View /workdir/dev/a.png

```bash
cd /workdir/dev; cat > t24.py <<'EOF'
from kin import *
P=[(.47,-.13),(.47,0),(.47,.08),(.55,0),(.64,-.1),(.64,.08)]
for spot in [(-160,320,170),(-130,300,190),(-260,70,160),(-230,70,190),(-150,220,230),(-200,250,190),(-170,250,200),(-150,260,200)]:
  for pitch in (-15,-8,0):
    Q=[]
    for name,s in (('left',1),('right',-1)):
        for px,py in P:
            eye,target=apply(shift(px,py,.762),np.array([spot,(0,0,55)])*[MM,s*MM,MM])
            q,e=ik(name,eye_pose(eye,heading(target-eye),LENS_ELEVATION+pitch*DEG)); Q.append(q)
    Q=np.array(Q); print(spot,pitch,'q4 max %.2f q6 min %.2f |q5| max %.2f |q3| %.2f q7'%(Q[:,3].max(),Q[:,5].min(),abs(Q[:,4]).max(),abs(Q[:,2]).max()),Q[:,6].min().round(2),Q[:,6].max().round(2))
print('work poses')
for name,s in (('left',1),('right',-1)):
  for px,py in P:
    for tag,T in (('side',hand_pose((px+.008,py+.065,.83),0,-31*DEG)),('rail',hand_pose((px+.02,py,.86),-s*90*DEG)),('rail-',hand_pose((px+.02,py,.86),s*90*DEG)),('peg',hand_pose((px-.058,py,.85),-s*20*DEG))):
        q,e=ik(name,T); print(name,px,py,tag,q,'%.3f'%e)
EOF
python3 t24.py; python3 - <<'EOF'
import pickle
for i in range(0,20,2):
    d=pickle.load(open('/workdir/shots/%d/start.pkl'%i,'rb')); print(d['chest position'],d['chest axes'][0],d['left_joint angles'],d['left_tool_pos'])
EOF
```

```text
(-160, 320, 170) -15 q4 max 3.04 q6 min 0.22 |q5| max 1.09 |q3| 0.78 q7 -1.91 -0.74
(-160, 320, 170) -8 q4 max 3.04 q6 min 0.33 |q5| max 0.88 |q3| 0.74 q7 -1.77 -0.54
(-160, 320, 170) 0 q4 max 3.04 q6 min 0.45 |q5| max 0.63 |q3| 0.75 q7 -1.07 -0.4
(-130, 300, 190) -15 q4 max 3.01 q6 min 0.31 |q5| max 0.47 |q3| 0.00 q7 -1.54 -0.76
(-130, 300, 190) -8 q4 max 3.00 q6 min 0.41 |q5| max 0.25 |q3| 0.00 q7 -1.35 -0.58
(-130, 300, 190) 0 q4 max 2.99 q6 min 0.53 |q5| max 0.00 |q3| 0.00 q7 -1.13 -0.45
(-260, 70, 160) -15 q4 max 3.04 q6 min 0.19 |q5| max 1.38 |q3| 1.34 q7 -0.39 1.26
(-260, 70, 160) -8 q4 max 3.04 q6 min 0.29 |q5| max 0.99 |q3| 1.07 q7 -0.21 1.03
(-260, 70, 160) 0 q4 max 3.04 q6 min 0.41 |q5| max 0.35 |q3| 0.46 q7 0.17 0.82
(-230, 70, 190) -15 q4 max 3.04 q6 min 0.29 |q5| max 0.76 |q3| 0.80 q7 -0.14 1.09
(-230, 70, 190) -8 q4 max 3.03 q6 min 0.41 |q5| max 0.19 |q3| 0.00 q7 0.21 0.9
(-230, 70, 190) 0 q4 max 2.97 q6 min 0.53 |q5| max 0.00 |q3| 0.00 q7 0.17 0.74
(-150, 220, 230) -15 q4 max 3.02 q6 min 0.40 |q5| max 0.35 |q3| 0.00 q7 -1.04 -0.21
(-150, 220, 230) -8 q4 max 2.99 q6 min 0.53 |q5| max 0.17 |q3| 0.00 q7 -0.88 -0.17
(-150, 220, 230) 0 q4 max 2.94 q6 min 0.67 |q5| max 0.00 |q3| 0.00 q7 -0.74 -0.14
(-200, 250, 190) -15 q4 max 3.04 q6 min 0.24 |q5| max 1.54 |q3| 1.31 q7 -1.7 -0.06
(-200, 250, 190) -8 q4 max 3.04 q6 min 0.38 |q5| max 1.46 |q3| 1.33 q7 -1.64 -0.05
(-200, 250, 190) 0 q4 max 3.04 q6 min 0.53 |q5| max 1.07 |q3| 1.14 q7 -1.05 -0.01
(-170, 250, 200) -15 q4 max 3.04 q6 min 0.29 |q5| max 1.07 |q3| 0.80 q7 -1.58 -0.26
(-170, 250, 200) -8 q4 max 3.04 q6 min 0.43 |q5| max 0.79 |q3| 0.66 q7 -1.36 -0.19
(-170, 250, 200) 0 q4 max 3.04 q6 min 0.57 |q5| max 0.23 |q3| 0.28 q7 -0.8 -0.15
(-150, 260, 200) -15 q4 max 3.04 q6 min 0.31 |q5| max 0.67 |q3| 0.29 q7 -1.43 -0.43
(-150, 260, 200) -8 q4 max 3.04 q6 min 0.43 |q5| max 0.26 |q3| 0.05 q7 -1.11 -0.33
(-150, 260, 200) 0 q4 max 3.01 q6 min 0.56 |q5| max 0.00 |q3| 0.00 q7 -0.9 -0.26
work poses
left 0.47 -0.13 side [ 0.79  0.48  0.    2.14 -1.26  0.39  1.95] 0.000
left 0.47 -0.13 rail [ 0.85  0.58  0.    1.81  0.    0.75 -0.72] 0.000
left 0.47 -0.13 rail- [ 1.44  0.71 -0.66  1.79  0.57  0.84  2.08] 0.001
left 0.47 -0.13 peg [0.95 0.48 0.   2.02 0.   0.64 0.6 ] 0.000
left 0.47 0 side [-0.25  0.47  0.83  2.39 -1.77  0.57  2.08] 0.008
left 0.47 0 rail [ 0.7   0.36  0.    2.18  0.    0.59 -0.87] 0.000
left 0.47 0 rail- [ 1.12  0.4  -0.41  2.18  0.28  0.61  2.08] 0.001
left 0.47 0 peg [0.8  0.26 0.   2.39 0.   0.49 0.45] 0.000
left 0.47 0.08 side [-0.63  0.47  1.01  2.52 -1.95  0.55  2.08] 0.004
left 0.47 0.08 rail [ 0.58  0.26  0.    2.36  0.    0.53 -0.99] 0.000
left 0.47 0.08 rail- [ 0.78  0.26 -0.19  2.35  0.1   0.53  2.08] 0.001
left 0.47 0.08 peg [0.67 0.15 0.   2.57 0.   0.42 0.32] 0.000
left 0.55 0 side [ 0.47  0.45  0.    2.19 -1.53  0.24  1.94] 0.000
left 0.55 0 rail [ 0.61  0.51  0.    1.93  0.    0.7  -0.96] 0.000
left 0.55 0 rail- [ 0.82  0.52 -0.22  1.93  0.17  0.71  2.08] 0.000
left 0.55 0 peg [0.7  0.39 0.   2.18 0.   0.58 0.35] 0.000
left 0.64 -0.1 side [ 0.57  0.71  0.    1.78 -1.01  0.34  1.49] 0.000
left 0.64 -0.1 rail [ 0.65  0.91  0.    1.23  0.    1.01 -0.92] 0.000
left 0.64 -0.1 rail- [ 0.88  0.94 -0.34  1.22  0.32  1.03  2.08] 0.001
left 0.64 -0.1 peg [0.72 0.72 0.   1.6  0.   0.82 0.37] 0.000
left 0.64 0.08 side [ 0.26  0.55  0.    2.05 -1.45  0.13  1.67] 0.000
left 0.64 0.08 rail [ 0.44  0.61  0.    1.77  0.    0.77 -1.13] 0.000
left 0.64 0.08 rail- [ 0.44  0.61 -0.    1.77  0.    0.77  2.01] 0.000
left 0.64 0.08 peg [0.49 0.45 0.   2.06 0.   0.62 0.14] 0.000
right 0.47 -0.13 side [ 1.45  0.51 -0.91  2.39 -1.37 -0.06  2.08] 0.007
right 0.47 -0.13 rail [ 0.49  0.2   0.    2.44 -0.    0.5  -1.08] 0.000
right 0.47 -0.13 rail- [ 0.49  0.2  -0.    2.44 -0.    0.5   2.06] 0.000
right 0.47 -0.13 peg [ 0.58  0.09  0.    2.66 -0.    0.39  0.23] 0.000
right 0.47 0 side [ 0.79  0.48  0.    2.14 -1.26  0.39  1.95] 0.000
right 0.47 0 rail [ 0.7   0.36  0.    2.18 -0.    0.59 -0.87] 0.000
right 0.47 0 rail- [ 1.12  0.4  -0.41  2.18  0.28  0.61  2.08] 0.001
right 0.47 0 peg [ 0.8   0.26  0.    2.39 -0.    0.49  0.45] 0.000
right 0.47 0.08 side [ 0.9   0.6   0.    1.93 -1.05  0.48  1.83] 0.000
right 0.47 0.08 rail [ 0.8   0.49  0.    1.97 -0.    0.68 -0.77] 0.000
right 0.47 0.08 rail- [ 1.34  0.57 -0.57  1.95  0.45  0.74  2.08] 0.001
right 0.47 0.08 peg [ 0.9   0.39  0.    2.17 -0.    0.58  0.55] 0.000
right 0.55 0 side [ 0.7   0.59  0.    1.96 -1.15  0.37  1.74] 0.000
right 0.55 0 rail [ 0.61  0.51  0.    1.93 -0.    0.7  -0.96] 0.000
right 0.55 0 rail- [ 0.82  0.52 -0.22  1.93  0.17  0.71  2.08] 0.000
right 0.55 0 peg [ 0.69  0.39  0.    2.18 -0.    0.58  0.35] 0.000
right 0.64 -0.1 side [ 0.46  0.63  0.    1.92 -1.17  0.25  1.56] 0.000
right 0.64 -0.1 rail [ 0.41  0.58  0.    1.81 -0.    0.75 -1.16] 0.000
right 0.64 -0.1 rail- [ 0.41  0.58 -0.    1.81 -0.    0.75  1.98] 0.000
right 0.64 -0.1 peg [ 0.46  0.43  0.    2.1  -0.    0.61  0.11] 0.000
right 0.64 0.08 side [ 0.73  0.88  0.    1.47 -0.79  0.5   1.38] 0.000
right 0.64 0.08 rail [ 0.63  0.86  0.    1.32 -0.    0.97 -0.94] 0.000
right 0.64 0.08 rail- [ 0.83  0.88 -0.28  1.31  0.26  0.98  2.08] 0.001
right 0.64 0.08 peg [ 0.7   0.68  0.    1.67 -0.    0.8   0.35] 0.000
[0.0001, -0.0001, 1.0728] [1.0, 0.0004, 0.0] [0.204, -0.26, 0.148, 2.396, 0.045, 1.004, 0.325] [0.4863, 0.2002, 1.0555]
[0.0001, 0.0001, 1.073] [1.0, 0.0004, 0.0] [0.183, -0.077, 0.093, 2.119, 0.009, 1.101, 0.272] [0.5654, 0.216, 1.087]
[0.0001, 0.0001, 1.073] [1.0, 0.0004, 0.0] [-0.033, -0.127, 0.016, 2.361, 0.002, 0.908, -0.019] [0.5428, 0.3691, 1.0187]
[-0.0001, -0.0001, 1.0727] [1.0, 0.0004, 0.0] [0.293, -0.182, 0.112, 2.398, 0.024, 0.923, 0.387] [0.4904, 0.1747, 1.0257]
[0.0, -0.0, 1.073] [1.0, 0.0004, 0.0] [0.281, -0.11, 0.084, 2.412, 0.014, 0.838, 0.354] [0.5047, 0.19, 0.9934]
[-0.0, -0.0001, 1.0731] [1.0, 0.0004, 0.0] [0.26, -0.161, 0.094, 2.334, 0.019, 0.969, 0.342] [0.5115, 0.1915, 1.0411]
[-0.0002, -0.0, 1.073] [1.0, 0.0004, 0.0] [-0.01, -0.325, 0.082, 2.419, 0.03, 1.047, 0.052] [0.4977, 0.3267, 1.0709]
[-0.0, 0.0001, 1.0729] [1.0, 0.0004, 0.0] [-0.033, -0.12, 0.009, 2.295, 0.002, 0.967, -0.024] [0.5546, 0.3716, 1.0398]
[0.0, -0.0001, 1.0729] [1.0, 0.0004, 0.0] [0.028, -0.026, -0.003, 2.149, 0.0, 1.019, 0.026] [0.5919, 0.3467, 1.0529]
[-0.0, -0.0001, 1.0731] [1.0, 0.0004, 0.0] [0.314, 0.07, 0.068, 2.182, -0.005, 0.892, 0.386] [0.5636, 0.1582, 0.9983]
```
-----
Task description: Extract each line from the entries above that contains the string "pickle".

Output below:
import pickle
    d=pickle.load(open('/workdir/shots/%d/start.pkl'%i,'rb')); print(d['chest position'],d['chest axes'][0],d['left_joint angles'],d['left_tool_pos'])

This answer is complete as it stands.